Я киваю, как ребенок.
– Ясно. – Повисает долгое молчание. – А потом сказал тебе, якобы он все узнал и велел твоему папе прекратить?
– Он сказал, что наркоторговцы напали на него и моего отца.
Она отходит от меня и идет через всю комнату за коробкой салфеток, которую и ставит передо мной. Я беру одну и сморкаюсь.
Миссис Шаппель – Генриетта – глубоко вздыхает.
– Ну, по крайней мере, последняя часть – правда.
– Какая?
– На твоего отца действительно напал тот, кто помогал наркоторговцам. – Хозяйка стоит у кресла.

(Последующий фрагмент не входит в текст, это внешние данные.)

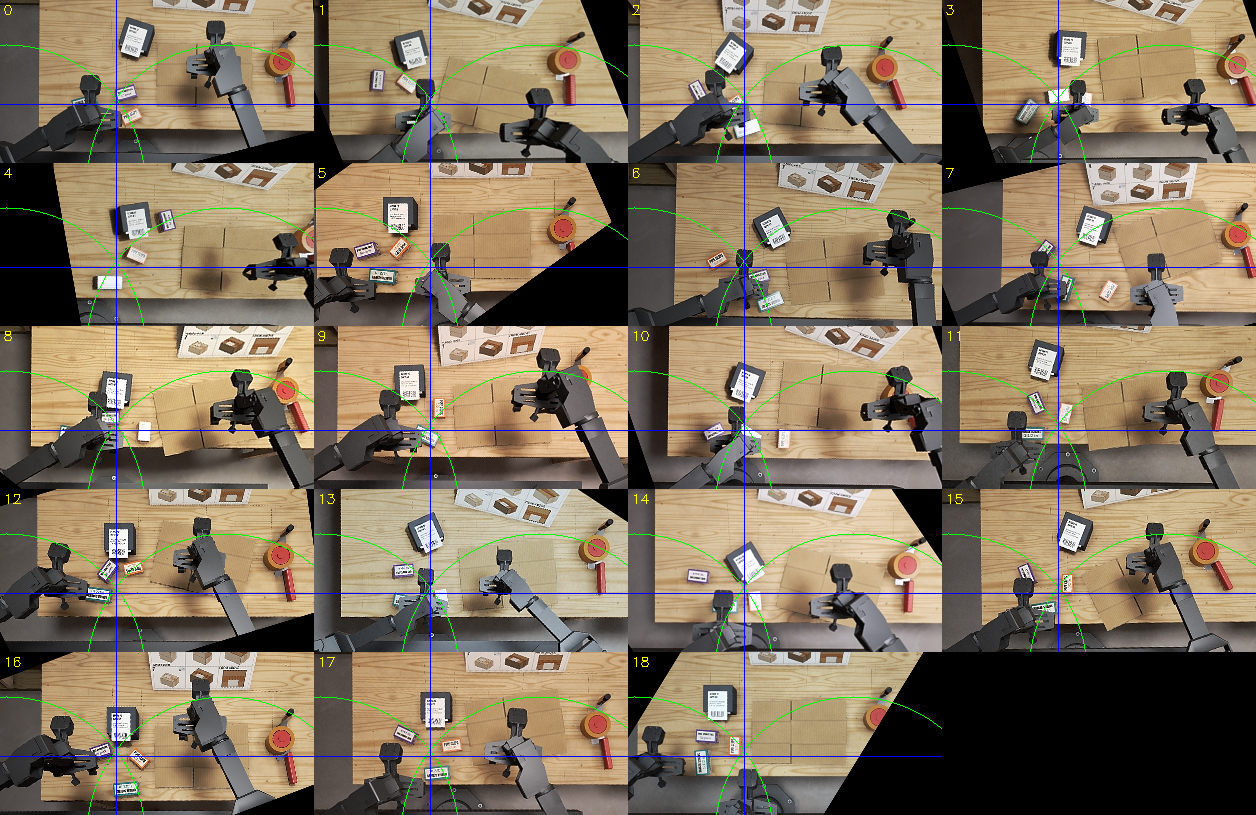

– Значит, это точно не несчастный случай.
Сейчас она смотрит на меня мертвым взглядом. И отрицательно качает головой.
– И не… – Я выкашливаю последнее слово: – Самоубийство?
– О, конечно нет. Вот что я хотела рассказать твоей матери.
– Но мой отец, он…
– Твой отец слишком сильно верил в Фрэнка Шаппеля, я знаю. За все время в рыболовстве Бойд думал, что нет человека честнее. Порядочные люди никогда не думают, что те, кем они восхищаются, могут быть совсем не такими, какими кажутся.
Все приходит в движение, и я балансирую между тем, что знаю, и тем, чего не знаю.
– Погодите. Когда вы говорите «порядочные»… это про моего отца?
Генриетта кивает.
– А не про капитана Шаппеля?
Она двигает головой из стороны в сторону.
Я делаю глоток густого лимонада. Эта женщина явно презирает своего бывшего мужа. Но так ли она отчаялась, чтобы лгать?